BOULDER — The drive became a game of “can you top this” between Colorado running backs. And perhaps no one had more fun watching it than head coach Mike MacIntyre, who, for at least one week, didn’t have to field questions about how he’d jump-start the run game. It was already humming like a brand new Ferrari.
The drive in focus was CU’s last of the first half, and it looked like this:
Run, run, run, pass, run, run, run, run.
Touchdown.
Phillip Lindsay burst through a seam for the biggest gain of the jaunt, 37 yards. Each player to touch the ball after that seemed to run harder than the previous.
And through it all, the Buffs figured something out: They liked it.
Colorado’s 48-14 win over Massachusetts on Saturday at Folsom Field was as satisfying as their loss to Hawaii the week before was disappointing. And they needed it. Badly. The Buffs hadn’t won a game since Sept. 20, 2014, a string of 357 days between victories.
CU didn’t reinvent the wheel Saturday. If anything, they turned back the clock in how they got things done. A normally pass-happy offense rediscovered smash mouth football.

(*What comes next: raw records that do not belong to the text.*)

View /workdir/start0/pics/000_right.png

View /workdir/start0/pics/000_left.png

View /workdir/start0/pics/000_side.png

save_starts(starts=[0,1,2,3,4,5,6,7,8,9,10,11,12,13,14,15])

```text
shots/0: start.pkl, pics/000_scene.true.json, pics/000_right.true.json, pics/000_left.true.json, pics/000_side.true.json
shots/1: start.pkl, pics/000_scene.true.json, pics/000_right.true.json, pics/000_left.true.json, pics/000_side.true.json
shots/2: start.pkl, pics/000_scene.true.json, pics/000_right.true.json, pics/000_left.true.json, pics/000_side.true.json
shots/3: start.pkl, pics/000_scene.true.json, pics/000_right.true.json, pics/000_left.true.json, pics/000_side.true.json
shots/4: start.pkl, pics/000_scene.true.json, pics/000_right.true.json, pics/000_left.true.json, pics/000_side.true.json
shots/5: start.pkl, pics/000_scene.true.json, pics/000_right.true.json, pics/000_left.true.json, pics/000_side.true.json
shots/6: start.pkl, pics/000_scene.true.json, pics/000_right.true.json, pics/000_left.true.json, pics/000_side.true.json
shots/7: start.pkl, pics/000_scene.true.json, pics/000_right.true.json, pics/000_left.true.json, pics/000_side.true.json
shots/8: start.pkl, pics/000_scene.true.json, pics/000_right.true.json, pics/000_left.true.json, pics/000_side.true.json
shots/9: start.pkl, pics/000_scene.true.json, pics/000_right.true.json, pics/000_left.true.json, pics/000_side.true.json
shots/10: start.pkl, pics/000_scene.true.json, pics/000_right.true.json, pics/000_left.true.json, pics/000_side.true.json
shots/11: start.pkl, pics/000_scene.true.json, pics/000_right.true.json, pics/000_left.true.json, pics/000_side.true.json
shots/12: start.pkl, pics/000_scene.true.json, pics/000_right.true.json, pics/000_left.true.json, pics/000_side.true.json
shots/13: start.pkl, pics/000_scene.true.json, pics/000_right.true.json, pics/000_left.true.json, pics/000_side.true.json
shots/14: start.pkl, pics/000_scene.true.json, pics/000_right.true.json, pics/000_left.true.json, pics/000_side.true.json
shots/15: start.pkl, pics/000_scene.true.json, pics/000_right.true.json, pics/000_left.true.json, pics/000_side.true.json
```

The running game led the charge and was so punishing that it chewed up 390 yards, produced two 100-yard rushers in Michael Adkins (119) and Christian Powell (105), and even saw the quarterback, Sefo Liufau, power in his first career rushing touchdown.
CU hadn’t had over 300 rushing yards in a game since 2007, and hadn’t had two rushers over 100 since Brian Lockridge and Rodney Stewart turned the trick against Hawaii in 2010.
It was that kind of day.
And it took the Buffs about a quarter to truly commit to it.
Once they did, things got easier for an offense that didn’t always look in-sync in the air. They scored their first four touchdowns on the ground, which brought the season total to six consecutive touchdowns on the ground without a passing score. The last time a CU team started a season like that was in 1990, which ended … well we’re getting way ahead of ourselves.
These Buffs are striving to put one good play after another together, one good drive after another, one good game after another. They are baby steps, and CU was taking some of them against a game, yet overmatched UMass squad.
The Minutemen had the game tied at 14 early in the second quarter before they were blitzed by 34 unanswered points by the Buffs. CU did get its first passing score of the year in the third quarter — an 18-yard Liufau to Nelson Spruce hookup that put the game way out of reach.
Meanwhile, the defense bent but never truly broke. There were some hair-raising moments early, like the UMass scoring drive that featured third-down conversions of 15, 23 and 18 yards. The last ended up in a touchdown.
But those were the last truly bad moments for the defense, which produced arguably the biggest play of the game in the second quarter. UMass, down 24-14, had driven down to the CU 10-yard line, threatening to close the deficit. But Ryan Moeller stepped up and picked off a pass in the end zone, ending the threat. CU scored on the ensuing drive and the game was never in doubt after that.